RICHMAND, Virginia (WRIC) – A busy program of the day was passed by the General Assembly before the critical time, but in a divided government some of these successes are likely to be short-lived.
Tuesday was the middle of the 2022 session. It was the last day that lawmakers passed bills from their chambers before they moved to the other side of the State Capitol for consideration.
Here are some bills that need to be closely monitored:
Gov. Yangkin’s tax reform program was passed Tuesday by the Republican-controlled House of Delegates, but many components have already been rejected in the Senate, where Democrats still have a majority.
Bills on food tax cuts have received bipartisan support in both chambers, but there are some key differences that need to be addressed. Like now House version would abolish the entire tax, including the one percent local component, while Senate proposal would abolish only the state part.
The push for a one-time tax return to Virginia residents has also received approval from both sides. The Offer home will give $ 300 to individuals and up to $ 600 for married individuals filing a joint tax return for 2021 taxable years. The Senate abstained on setting the amount until later in the budget process.
Legislation that would provide tax breaks on part of military aid almost received unanimous support in both chambers.
On the other hand, accounts suspension of gas tax increases, requires a voter referendum for some local property tax increases and doubling the standard deduction for the state income tax has already been killed in the Senate. A similar fate awaits them when they return from the House.
As for education, the bills seem to have an understanding inform parents about educational materials of a sexual nature and restore reporting requirements for some crimes committed at school. Both bills passed from the Senate with some support from the two parties.
The Senate rejected these bills aims to create new ways to approve statutory schools but a compromise on expanding “innovation lab schools” receives approval from both sides of the aisle. However, Democrats warned not to entertain a version of the laboratory school bill that was passed in the House of Delegates on Tuesday because it gives private business too much influence and doesn’t do enough to protect public school funding. Without a deal this push can also be short.
Republicans in the House of Representatives will also face a tough battle trying to push the scores outlaw training or training of “separating concepts” in schools as well legislation that sets stricter requirements for the hiring of school resources.

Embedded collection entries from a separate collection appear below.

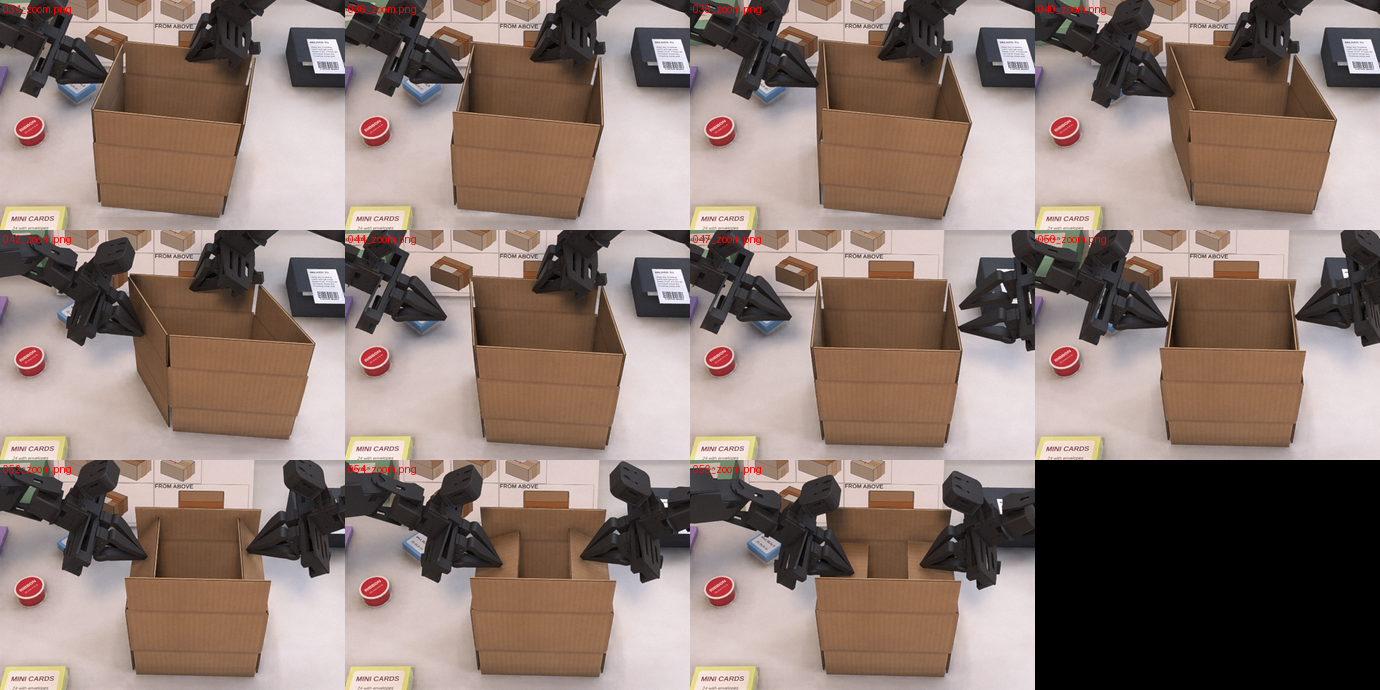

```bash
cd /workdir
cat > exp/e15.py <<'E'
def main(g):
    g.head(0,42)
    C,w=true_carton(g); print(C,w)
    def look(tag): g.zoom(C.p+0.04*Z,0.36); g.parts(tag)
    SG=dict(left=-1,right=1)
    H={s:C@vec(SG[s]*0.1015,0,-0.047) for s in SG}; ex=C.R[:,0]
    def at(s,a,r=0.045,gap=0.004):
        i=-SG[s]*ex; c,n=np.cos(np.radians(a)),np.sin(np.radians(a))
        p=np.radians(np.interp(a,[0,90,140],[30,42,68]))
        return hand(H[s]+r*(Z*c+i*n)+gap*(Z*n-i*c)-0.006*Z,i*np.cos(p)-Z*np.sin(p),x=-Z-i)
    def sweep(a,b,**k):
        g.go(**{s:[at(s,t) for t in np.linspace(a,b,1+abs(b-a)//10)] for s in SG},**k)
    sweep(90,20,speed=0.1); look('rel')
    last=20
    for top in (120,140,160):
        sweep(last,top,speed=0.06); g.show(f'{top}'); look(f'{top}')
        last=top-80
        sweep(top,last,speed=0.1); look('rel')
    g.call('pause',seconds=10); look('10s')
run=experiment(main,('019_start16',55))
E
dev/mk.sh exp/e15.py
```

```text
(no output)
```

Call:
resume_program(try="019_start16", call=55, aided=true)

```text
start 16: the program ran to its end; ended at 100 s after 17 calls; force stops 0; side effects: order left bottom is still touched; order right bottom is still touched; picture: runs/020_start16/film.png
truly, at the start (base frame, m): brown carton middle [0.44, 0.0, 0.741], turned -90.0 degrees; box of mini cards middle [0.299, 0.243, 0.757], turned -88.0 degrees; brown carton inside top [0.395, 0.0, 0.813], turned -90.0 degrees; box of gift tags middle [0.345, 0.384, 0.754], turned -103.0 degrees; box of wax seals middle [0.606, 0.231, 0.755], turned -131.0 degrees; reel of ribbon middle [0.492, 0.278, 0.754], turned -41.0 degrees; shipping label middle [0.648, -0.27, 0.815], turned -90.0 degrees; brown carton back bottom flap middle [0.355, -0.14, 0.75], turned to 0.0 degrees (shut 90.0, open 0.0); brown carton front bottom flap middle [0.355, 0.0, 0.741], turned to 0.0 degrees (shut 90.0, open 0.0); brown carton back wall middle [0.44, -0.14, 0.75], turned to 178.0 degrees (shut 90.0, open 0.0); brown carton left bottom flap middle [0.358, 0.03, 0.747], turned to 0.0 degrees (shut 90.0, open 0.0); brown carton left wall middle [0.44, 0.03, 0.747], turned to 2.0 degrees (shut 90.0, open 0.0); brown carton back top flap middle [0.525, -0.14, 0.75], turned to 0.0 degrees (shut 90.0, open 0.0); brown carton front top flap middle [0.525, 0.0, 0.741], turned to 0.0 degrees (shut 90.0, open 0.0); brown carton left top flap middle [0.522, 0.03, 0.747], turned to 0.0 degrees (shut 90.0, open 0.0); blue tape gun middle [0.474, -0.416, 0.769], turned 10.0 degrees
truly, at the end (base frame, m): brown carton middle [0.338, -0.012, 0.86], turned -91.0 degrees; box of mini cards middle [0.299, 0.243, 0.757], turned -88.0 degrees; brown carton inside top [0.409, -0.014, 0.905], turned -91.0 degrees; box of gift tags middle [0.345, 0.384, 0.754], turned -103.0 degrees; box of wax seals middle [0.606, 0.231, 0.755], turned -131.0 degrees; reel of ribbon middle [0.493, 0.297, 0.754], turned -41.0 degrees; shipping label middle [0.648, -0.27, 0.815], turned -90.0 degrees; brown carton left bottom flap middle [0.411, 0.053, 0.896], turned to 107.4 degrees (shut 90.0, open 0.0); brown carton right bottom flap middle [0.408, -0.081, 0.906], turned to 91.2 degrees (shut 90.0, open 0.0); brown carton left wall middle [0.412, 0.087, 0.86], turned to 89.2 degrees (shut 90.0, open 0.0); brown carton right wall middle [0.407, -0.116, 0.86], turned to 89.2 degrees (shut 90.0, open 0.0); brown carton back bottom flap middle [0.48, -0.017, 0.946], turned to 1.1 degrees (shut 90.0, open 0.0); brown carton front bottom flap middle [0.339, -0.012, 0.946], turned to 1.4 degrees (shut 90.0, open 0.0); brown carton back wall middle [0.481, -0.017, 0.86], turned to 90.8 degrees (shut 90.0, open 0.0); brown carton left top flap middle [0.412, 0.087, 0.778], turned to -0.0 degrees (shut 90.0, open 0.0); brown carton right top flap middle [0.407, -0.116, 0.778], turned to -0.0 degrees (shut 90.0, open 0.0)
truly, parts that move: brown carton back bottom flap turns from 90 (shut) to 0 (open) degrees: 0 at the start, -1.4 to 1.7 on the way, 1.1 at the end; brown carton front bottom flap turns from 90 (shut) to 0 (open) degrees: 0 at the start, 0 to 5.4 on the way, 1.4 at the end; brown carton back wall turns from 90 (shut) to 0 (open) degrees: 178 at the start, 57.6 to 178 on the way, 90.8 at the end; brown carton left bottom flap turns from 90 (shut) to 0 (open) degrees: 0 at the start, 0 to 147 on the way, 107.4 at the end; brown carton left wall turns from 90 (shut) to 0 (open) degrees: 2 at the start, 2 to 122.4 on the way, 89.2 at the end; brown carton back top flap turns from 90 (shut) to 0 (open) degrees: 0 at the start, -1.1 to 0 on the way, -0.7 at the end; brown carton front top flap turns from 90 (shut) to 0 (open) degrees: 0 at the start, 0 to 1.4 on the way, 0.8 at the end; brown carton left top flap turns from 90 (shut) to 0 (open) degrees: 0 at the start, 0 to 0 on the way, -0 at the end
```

Governor Yangkin on Tuesday, amendments were made to the bill allows parents to waive school mask responsibilities. From March 1, 2022, local residents will have to abide by the law until the House of Delegates adopts the amendments, as expected, by now.
Sale of marijuana
Tuesday Senate passed the bill this will allow sales of recreational marijuana to begin on September 15, 2022, but only through certain medical cannabis suppliers and cannabis processors. Later, the market will expand to other businesses that may open in 2024 after the creation of a new government agency. Only those aged 21 and over could legally purchase these products.
This comes after the General Assembly legalized limited adult ownership and home cultivation in 2021.
Republicans in the House of Representatives have not passed their own version of the law that allows retail sales, but they have promised to make significant changes if the Senate bill crosses. If lawmakers fail to reach a consensus, efforts could fail and delay sales indefinitely.
Another bill aims to stop the spread of Delta-8, Cannabis compounds are increasingly found in stores, changing the definition of marijuana. It also prohibits the production and sale of marijuana in human, animal, vehicle or fruit form so as not to attract children.
The most controversial abortion bill of the 2022 session died after that Republicans in the House of Representatives have decided not to act on it. This would prohibit most abortions after 20 weeks of pregnancy, if some claim that the fetus may feel pain.
However, on Tuesday the Chamber adopted two other proposals. This will require written informed consent and “a complete, reasonable, and understandable medical explanation of the nature, benefits, risks, and alternatives of the proposed procedures”.
Another bill provides for punishment for serious crimes for health professionals who do not take life-saving measures in the rare event that a child is born alive while attempting an abortion.
Both bills will have difficulty with commissioning and passing to the Senate, where at least one Democrat advocating for life can support them.
The House passed bills the Marcus Alert alert system for mental health emergencies is optional for settlements and environments new requirements for civilian oversight bodies. Republicans want it too lift the recent ban on uninterrupted warrants and a law prohibiting police from receiving certain military equipment.
On the Senate side, lawmakers voted to expand the oversight of Virginia Police Department, enabling them to use facial recognition databases to identify all those involved in “a specific criminal incident or a specific welfare situation”.